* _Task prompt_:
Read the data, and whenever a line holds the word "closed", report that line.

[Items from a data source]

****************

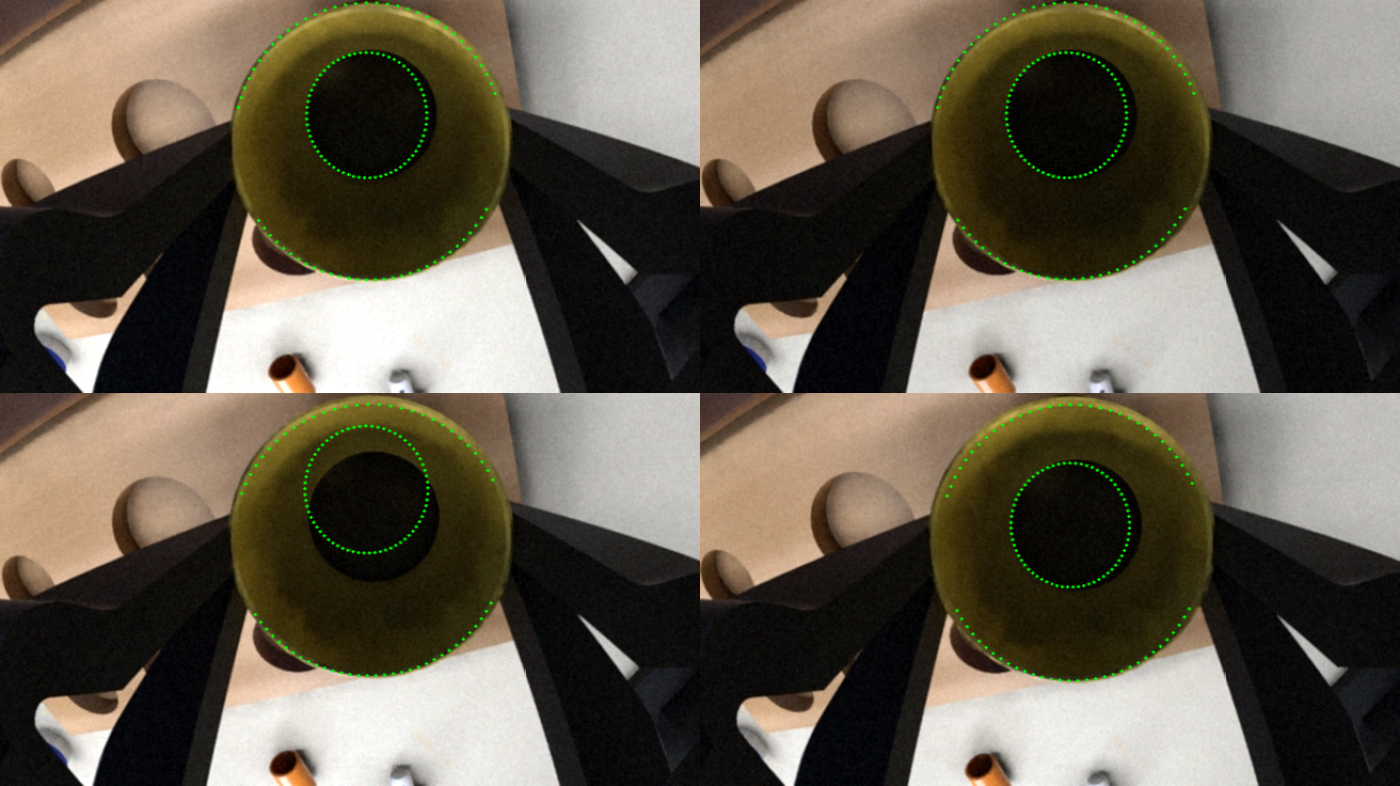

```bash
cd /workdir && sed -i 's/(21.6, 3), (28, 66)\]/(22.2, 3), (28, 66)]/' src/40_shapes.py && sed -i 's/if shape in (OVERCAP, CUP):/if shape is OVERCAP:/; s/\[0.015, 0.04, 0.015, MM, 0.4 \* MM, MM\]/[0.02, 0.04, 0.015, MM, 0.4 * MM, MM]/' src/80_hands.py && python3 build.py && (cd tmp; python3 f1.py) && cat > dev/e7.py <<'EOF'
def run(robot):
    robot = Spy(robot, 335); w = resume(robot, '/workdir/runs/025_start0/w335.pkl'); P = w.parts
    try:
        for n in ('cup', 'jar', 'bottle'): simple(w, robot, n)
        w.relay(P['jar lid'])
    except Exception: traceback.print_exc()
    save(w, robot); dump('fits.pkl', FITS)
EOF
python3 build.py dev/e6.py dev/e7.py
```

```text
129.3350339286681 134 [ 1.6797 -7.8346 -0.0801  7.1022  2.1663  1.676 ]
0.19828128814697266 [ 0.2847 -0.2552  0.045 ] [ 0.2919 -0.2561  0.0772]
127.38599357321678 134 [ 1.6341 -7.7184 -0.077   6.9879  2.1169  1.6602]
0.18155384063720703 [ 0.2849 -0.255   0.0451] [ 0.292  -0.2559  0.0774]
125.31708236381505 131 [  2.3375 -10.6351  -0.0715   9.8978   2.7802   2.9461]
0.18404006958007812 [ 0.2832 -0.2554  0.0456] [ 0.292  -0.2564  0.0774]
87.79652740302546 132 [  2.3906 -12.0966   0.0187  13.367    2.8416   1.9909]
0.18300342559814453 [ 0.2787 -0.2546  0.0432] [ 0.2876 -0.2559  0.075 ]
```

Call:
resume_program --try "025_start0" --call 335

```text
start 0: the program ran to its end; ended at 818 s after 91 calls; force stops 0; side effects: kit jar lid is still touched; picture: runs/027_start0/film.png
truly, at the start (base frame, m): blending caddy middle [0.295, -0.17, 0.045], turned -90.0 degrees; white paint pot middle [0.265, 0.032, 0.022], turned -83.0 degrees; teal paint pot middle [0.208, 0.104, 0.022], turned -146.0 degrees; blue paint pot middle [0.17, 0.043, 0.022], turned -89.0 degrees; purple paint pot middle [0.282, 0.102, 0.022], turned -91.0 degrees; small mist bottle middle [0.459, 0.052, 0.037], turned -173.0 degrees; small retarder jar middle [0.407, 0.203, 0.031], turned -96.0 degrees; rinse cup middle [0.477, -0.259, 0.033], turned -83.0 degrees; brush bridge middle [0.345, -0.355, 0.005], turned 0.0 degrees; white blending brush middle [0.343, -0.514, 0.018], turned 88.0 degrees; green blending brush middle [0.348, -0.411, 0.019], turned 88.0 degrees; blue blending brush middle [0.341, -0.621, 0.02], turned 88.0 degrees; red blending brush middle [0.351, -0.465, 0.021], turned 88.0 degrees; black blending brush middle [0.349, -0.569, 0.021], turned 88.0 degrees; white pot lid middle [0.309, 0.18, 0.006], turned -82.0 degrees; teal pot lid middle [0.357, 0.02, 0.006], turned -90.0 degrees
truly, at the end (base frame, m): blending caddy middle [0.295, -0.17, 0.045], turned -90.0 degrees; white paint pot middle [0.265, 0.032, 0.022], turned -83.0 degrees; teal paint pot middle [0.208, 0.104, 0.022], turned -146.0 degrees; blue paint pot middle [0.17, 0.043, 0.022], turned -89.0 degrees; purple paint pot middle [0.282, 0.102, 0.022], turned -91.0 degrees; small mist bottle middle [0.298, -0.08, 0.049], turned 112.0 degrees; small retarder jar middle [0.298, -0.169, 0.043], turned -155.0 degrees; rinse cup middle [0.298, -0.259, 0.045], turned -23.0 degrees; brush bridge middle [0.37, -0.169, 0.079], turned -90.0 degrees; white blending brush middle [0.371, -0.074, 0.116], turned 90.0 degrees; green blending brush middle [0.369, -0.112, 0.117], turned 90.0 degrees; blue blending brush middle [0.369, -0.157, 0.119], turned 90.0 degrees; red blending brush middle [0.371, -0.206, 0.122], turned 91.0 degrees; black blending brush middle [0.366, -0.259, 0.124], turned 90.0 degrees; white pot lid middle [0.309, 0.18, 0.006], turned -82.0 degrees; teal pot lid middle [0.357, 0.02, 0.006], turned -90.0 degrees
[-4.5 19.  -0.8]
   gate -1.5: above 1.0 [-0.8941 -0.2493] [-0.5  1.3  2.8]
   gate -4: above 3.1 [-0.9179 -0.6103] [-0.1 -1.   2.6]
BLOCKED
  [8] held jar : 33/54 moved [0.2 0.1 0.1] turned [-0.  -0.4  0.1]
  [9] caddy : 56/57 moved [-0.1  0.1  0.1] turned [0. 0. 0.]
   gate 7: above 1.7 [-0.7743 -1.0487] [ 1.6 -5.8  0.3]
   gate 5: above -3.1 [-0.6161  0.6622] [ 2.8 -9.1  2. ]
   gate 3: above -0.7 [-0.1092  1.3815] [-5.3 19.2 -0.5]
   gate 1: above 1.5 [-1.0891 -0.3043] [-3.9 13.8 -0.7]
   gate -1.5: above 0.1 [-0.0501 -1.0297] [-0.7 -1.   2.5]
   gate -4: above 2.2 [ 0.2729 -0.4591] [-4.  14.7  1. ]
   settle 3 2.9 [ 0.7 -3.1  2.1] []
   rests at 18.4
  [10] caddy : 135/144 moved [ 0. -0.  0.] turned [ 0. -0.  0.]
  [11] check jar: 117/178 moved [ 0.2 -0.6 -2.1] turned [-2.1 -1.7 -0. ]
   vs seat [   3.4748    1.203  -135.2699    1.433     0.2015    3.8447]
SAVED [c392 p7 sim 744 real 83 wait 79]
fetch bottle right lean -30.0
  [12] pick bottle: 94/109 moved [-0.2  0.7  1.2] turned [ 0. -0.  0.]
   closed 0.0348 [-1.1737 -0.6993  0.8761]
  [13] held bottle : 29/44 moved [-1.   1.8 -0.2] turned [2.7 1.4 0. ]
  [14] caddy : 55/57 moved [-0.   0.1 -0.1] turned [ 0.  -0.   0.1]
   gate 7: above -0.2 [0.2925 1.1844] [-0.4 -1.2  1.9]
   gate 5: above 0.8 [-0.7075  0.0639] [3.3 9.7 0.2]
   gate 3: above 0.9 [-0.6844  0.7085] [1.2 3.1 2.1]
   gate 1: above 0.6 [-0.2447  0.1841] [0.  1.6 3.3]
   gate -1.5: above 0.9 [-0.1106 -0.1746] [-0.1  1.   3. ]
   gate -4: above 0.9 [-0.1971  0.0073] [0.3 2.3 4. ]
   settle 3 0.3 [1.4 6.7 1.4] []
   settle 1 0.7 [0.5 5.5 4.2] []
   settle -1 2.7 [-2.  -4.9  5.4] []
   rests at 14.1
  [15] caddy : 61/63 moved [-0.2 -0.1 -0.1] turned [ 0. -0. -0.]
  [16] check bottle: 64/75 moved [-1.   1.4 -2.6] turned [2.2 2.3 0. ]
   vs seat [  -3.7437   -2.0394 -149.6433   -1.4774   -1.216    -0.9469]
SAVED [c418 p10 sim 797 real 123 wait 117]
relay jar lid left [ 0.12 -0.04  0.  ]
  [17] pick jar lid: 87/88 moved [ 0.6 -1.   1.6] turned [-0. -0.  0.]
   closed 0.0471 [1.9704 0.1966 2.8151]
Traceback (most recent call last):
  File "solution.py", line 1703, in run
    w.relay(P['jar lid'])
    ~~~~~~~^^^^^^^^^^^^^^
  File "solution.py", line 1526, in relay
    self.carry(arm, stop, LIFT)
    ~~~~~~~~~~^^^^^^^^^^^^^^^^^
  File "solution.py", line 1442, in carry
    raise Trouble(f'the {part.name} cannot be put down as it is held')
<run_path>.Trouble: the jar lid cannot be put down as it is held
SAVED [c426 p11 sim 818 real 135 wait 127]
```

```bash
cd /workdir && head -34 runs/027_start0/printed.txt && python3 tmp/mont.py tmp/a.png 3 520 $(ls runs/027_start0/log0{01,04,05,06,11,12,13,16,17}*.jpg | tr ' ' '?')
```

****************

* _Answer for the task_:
   closed 0.0348 [-1.1737 -0.6993  0.8761]
   closed 0.0471 [1.9704 0.1966 2.8151]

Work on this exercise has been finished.